Diagnostic Analytics:Explaining How Things that Happened Are Related. Diagnostic analytics uncovers the root connections and relationships between variables associated with events, past or present.
Predictive Analytics: Forecasting What Will Happen. AI tools are used to forecast future outcomes based on historical patterns and relationships in data.
Prescriptive Analytics: Determining How To Optimize What HappensNext. This stage focuses on providing actionable recommendations and optimizing decision-making.

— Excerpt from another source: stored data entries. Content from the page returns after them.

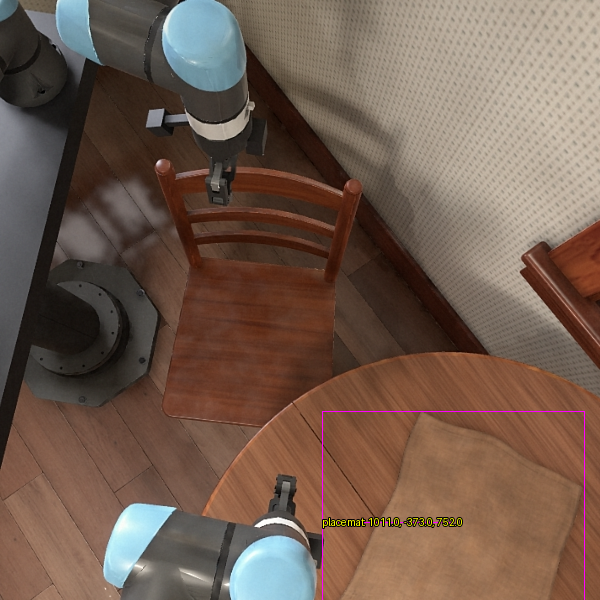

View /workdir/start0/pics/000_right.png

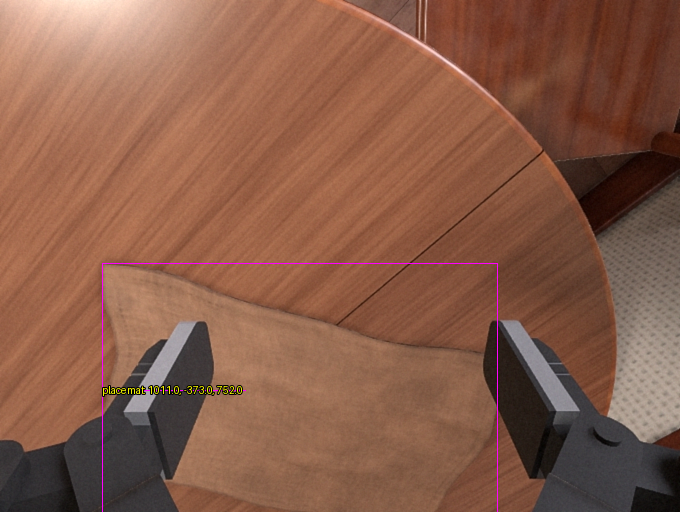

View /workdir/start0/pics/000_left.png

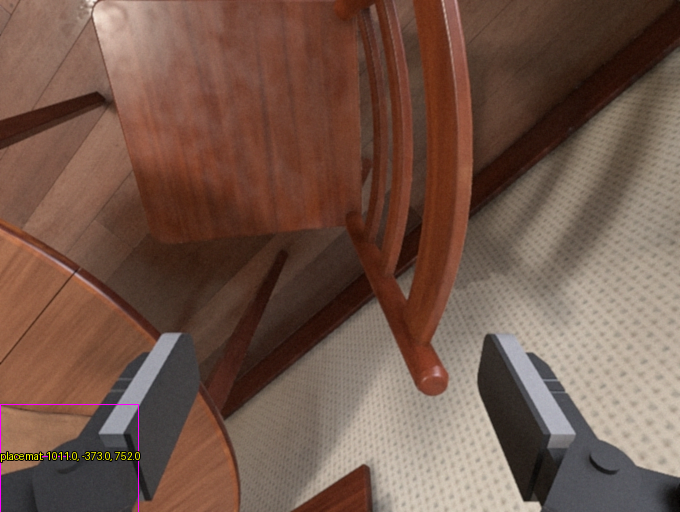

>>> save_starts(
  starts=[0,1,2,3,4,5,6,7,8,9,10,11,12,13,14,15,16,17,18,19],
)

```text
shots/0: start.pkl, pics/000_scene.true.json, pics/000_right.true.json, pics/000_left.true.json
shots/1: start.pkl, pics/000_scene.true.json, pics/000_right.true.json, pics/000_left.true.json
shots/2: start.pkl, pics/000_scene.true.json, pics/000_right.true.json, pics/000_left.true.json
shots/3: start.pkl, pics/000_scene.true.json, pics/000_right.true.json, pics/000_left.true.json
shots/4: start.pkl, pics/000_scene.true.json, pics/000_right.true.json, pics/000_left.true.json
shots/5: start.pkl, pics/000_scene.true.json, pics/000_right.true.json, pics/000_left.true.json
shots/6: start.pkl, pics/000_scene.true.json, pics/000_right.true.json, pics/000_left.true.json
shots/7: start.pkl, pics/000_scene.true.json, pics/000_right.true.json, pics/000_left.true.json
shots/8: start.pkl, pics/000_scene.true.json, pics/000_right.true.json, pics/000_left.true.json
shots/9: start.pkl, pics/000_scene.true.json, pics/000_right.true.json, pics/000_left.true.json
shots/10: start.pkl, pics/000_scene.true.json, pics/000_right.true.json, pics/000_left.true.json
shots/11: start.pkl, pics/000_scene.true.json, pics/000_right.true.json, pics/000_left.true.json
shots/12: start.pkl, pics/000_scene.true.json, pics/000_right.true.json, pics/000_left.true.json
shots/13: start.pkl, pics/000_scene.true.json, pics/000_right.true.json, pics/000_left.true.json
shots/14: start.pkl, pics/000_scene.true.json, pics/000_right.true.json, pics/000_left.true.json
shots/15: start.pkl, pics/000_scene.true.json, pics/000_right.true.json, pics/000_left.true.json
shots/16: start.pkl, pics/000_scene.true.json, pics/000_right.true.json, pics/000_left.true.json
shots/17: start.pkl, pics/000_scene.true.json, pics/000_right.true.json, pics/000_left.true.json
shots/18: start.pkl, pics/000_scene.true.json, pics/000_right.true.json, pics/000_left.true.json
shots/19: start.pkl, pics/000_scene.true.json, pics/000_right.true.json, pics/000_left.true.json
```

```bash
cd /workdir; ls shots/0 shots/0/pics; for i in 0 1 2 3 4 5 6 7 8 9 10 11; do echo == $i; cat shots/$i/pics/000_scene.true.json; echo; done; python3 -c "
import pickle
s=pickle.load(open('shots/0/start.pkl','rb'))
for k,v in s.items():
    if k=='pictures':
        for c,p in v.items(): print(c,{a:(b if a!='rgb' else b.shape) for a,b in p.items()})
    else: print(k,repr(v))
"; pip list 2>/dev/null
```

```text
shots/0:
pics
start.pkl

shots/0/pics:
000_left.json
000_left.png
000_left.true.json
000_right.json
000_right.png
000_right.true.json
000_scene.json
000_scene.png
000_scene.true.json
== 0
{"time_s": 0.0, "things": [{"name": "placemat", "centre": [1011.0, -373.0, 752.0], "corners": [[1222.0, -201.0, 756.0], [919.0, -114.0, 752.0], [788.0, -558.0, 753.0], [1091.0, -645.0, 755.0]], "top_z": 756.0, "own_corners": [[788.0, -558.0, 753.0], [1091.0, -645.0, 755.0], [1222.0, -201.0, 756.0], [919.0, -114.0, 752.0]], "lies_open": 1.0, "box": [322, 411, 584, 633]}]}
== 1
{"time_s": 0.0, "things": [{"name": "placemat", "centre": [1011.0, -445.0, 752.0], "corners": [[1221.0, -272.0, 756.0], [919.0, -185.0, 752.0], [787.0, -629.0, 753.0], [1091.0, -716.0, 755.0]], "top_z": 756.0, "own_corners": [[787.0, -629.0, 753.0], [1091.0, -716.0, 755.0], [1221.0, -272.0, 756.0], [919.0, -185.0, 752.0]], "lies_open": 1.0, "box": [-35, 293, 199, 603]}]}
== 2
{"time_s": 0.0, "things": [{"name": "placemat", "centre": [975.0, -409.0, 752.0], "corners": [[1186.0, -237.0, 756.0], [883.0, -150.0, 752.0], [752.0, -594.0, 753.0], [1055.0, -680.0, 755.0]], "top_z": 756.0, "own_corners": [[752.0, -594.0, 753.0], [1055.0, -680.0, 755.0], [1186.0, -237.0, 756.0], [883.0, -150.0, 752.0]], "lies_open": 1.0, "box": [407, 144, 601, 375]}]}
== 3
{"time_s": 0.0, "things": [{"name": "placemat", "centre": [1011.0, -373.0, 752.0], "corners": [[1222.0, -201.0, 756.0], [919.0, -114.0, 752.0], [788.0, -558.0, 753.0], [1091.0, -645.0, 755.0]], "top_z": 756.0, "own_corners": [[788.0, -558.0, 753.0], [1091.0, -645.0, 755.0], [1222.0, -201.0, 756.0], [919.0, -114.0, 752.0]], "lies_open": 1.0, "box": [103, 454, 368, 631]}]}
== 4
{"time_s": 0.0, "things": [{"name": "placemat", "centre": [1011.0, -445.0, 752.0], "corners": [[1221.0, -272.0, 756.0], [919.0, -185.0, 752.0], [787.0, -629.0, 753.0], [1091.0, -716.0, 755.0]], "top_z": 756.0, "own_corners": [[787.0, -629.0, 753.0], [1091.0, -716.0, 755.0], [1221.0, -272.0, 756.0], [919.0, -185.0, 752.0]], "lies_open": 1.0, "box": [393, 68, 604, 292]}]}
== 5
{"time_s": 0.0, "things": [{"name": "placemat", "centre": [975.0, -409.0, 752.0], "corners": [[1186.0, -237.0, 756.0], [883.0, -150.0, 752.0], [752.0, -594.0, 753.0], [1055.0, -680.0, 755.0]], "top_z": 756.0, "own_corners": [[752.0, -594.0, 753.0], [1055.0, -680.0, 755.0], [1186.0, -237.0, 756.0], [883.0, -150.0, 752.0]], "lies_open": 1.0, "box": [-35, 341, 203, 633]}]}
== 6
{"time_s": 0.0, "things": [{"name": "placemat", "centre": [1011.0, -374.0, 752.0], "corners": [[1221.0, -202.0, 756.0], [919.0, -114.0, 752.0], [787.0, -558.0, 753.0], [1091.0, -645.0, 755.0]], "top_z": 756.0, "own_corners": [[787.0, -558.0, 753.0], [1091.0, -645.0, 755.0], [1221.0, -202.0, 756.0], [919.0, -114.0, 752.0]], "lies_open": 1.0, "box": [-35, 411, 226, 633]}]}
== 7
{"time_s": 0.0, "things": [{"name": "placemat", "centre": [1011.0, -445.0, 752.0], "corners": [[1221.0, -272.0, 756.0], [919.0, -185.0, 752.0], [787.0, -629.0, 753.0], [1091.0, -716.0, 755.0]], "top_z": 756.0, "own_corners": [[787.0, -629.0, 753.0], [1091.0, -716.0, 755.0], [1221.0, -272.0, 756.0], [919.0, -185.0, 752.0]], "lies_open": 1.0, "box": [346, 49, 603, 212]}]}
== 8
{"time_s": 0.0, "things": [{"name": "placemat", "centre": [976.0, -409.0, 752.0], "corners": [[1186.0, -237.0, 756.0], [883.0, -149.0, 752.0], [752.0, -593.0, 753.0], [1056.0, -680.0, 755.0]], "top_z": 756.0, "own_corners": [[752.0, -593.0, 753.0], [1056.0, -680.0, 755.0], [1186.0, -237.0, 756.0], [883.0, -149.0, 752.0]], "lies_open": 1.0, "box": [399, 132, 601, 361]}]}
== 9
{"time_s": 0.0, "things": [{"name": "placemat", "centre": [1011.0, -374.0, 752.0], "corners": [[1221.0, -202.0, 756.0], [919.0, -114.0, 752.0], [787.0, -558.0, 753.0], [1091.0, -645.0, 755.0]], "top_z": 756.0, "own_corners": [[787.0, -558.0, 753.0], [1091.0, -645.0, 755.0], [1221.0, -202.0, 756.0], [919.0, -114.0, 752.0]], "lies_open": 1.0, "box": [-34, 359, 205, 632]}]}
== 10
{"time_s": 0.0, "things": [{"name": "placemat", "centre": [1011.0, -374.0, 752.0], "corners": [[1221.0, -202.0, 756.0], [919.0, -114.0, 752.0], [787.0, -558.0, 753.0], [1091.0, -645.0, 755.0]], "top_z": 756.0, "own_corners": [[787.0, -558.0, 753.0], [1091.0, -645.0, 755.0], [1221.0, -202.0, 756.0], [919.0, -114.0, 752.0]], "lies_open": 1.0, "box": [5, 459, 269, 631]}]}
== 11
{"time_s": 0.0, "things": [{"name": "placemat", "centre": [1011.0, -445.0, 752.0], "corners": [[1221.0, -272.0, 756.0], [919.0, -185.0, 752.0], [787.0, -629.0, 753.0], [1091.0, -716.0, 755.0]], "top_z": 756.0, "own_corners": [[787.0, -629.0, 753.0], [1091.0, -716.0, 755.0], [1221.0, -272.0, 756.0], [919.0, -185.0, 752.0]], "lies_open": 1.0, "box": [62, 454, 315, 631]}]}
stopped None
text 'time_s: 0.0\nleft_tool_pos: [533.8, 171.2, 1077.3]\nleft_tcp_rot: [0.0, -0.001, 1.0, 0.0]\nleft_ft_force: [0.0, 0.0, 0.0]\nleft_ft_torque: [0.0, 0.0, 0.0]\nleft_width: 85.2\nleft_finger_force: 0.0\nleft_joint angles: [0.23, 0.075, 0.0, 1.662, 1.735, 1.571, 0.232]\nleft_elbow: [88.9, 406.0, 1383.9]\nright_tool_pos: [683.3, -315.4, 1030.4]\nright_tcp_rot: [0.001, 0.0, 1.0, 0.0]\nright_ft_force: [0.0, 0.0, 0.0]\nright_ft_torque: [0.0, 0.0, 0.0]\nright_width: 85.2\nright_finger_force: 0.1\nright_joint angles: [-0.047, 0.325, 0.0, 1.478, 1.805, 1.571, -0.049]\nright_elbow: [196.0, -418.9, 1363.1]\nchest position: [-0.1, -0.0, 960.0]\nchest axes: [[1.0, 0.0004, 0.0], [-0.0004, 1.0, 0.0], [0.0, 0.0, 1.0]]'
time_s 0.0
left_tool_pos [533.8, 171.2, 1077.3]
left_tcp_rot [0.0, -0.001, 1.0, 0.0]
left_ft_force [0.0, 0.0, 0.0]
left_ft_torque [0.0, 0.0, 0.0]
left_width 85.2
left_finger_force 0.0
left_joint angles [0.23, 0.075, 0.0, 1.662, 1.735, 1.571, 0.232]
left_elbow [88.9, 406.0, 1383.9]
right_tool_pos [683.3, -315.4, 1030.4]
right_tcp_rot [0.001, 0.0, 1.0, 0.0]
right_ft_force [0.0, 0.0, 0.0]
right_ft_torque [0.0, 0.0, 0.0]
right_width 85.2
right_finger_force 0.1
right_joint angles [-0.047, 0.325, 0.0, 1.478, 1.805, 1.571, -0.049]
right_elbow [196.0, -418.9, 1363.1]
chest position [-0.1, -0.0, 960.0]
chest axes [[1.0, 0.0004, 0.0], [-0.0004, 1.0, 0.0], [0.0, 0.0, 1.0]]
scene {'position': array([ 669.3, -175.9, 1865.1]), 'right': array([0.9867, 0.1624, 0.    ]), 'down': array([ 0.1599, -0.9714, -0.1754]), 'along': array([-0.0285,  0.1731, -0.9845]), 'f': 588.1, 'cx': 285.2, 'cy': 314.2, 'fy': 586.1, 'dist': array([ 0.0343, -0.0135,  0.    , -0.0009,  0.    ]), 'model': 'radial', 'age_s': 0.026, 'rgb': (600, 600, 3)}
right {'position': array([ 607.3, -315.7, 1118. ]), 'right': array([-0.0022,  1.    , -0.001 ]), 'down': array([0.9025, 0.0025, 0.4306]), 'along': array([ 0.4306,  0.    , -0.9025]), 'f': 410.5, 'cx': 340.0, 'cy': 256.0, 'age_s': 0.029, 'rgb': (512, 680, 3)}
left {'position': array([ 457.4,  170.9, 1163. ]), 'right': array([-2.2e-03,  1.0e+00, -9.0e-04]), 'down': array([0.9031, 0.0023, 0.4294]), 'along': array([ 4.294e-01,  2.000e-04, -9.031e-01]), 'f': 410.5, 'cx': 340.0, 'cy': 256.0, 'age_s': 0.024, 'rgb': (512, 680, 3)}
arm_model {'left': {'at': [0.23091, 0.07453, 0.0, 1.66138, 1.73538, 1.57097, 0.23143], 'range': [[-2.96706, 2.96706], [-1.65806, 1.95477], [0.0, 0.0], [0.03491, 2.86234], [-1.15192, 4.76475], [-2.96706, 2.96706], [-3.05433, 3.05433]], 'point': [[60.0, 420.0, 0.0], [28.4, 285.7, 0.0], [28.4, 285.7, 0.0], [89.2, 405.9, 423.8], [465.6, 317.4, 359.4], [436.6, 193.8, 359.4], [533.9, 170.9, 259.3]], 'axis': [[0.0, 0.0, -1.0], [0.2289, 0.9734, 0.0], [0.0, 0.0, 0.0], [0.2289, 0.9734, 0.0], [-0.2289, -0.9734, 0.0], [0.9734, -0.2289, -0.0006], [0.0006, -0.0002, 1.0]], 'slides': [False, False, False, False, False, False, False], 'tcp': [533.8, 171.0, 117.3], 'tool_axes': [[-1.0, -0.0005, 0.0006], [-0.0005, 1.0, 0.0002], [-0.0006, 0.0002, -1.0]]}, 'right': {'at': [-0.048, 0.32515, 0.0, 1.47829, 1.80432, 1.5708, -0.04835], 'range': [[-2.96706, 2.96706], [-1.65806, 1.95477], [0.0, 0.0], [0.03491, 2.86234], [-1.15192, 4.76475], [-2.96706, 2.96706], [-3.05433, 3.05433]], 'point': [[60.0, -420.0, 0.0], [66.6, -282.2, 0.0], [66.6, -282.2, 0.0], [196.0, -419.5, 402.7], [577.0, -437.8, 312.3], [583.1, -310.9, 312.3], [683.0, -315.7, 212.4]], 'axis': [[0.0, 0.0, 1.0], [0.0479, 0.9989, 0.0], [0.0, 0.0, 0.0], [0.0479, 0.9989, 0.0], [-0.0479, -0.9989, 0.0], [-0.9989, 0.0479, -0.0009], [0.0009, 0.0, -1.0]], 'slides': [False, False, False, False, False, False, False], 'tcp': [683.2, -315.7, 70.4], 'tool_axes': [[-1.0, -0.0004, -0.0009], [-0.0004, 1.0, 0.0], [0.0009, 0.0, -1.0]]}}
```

Bottom-line, AI enabled Advanced Analytics delivers business insights and value far beyond what raw data, cleaned data, and/or Business Intelligence (BI) dashboards can deliver. While potentially powerful, again, it is important that the right AI tool is used to tackle each business problem in the context of each node on this curve.
Tool Selection :
As business leaders attempt to navigate AI-hype, an analogy speaking to the importance of tool selection can be found in the field of plumbing. If you have a leaky pipe, and you hire a plumber to fix it, if that plumber (i.e. a technical professional) shows up and their first tool choice is to use their recently acquired, extremely complex, and sometimes unreliable pipe repair machine (i.e. the latest GenAI tool), you may begin to have well-founded second thoughts on their services. Could this complex tool be used to fix the problem? Maybe. Would a different and more direct tool be a better choice? Likely so.
If you have a leaky pipe, and you hire a plumber to fix it, if that plumber (i.e. a technical professional) shows up and their first tool choice is to use their recently acquired, extremely complex, and sometimes unreliable pipe repair machine (i.e. the latest GenAI tool), you may begin to have well-founded second thoughts on their services.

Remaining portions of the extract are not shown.